A spokesman warns: “ The NEA will continue with these inspection and enforcement efforts in 2019. To safeguard public health, NEA will not hesitate to take contractors and residents to task for mosquito breeding found at their premises. In particular, NEA will take strong enforcement actions against recalcitrant errant premises owners.”
To keep dengue in check, NEA has commenced intensive source reduction exercise with major stakeholders. Together with the members of the Inter-Agency Dengue Task Force, as well as all Town Councils, NEA will continue its efforts to remove potential mosquito breeding habitats from public areas and housing estates.
Effective dengue prevention requires the vigilance and participation of everyone in the community. NEA strongly urges all members of the public to do their part to prevent and remove any breeding habitats of Aedes mosquitoes, and to remain vigilant in suppressing the Aedes mosquito population. These efforts will also contribute towards preventing the transmission of Zika and Chikungunya viruses.

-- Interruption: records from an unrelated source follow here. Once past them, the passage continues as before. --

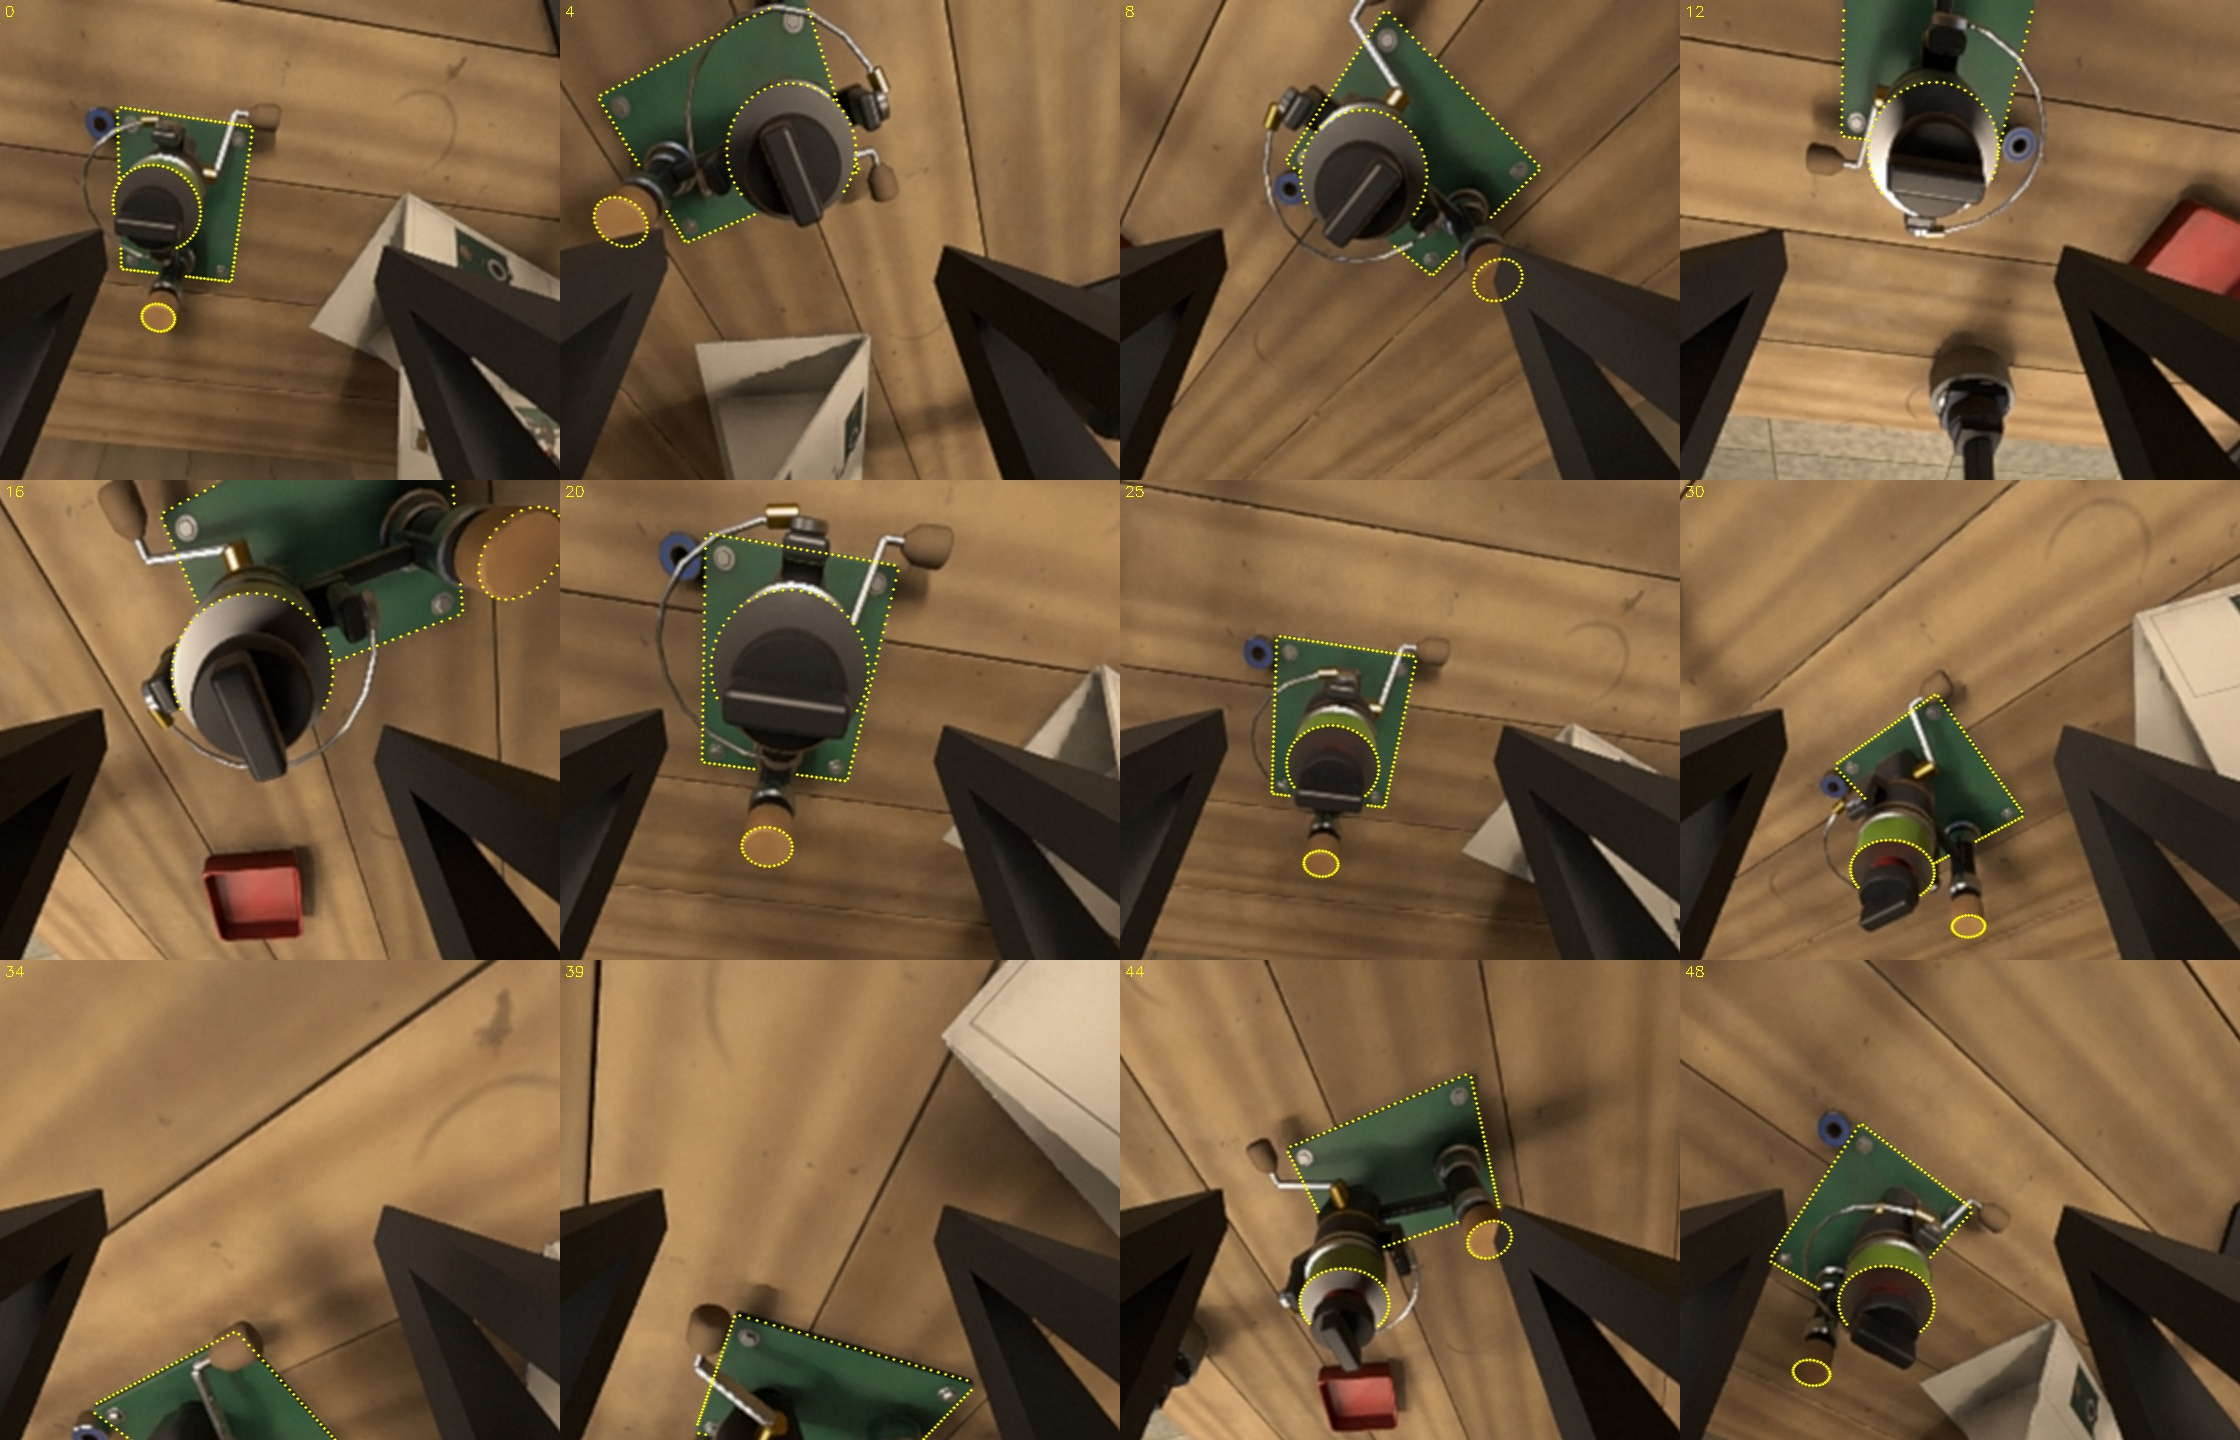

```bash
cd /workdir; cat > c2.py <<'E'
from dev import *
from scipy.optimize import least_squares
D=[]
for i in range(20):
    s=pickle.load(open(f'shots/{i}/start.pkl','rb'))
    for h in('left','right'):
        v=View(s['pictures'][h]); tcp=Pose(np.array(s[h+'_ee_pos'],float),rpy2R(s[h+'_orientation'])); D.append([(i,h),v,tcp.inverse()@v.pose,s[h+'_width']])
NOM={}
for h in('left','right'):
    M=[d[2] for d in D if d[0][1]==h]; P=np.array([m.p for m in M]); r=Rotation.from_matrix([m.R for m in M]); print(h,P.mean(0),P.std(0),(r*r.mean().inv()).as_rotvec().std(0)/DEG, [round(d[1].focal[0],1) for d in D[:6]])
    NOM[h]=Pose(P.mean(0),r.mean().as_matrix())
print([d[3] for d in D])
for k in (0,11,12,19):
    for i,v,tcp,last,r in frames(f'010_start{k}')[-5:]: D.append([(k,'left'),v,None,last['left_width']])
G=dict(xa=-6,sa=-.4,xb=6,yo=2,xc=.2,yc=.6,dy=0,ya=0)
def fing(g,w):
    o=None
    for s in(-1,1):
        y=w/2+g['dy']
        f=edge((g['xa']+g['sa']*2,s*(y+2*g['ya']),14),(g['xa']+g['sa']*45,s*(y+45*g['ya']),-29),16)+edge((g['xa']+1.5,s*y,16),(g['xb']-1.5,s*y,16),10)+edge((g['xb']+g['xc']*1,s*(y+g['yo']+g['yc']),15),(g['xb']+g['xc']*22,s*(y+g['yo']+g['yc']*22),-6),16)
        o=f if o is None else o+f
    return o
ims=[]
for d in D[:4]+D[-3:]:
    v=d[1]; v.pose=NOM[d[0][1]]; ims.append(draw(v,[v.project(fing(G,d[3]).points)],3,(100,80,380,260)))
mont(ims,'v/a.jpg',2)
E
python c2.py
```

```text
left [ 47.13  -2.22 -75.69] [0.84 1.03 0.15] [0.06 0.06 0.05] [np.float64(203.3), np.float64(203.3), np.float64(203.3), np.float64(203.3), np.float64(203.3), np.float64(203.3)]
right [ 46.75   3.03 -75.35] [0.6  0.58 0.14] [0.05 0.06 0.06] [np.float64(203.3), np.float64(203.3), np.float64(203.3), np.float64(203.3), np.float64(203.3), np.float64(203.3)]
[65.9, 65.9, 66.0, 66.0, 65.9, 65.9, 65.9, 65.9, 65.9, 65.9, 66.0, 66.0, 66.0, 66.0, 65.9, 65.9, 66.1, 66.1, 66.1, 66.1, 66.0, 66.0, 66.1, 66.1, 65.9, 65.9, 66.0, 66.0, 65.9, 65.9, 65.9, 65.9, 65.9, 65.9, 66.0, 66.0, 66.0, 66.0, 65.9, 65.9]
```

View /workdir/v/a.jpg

If you’re planning to go overseas for vacation in the coming weeks, you should also mosquito-proof their homes before travel. You can keep your neighbourhoods safe from dengue by taking the following mosquito prevention measures:
- Cover all toilet bowls in the home
- Seal the overflow pipe of the flushing cistern
- Cover and seal all floor traps
- Add sand granular insecticide to areas where stagnant water cannot be easily removed
- Clear blockages and place Bti insecticide in roof gutters
- Turn over all water storage containers and wipe the rims dry
- Ask a relative or close friend to check your home regularly for stagnant water if you are going away for a long period of time
- Leave your contact details with your neighbours or the neighbourhood police post/centre so that you can be easily contacted
- If you’re infected with dengue, you should protect from mosquito bites by applying repellent regularly, and those showing symptoms suggestive of dengue should see doctors early to be diagnosed. The latest updates on the dengue situation can be found on NEA’s website, the Stop Dengue Now Facebook page, or the myENV app.
End of the day, the ball is in your backyard, says the NEA to Singaporeans: It reminds the public to play their part to help stem dengue transmission in affected areas, including by applying insect repellent and checking their premises daily for potential mosquito breeding habitats.
Don’t play, play with mosquitoes: Remember, they bite seriously and deadly, evident from two fatal cases in the first six weeks.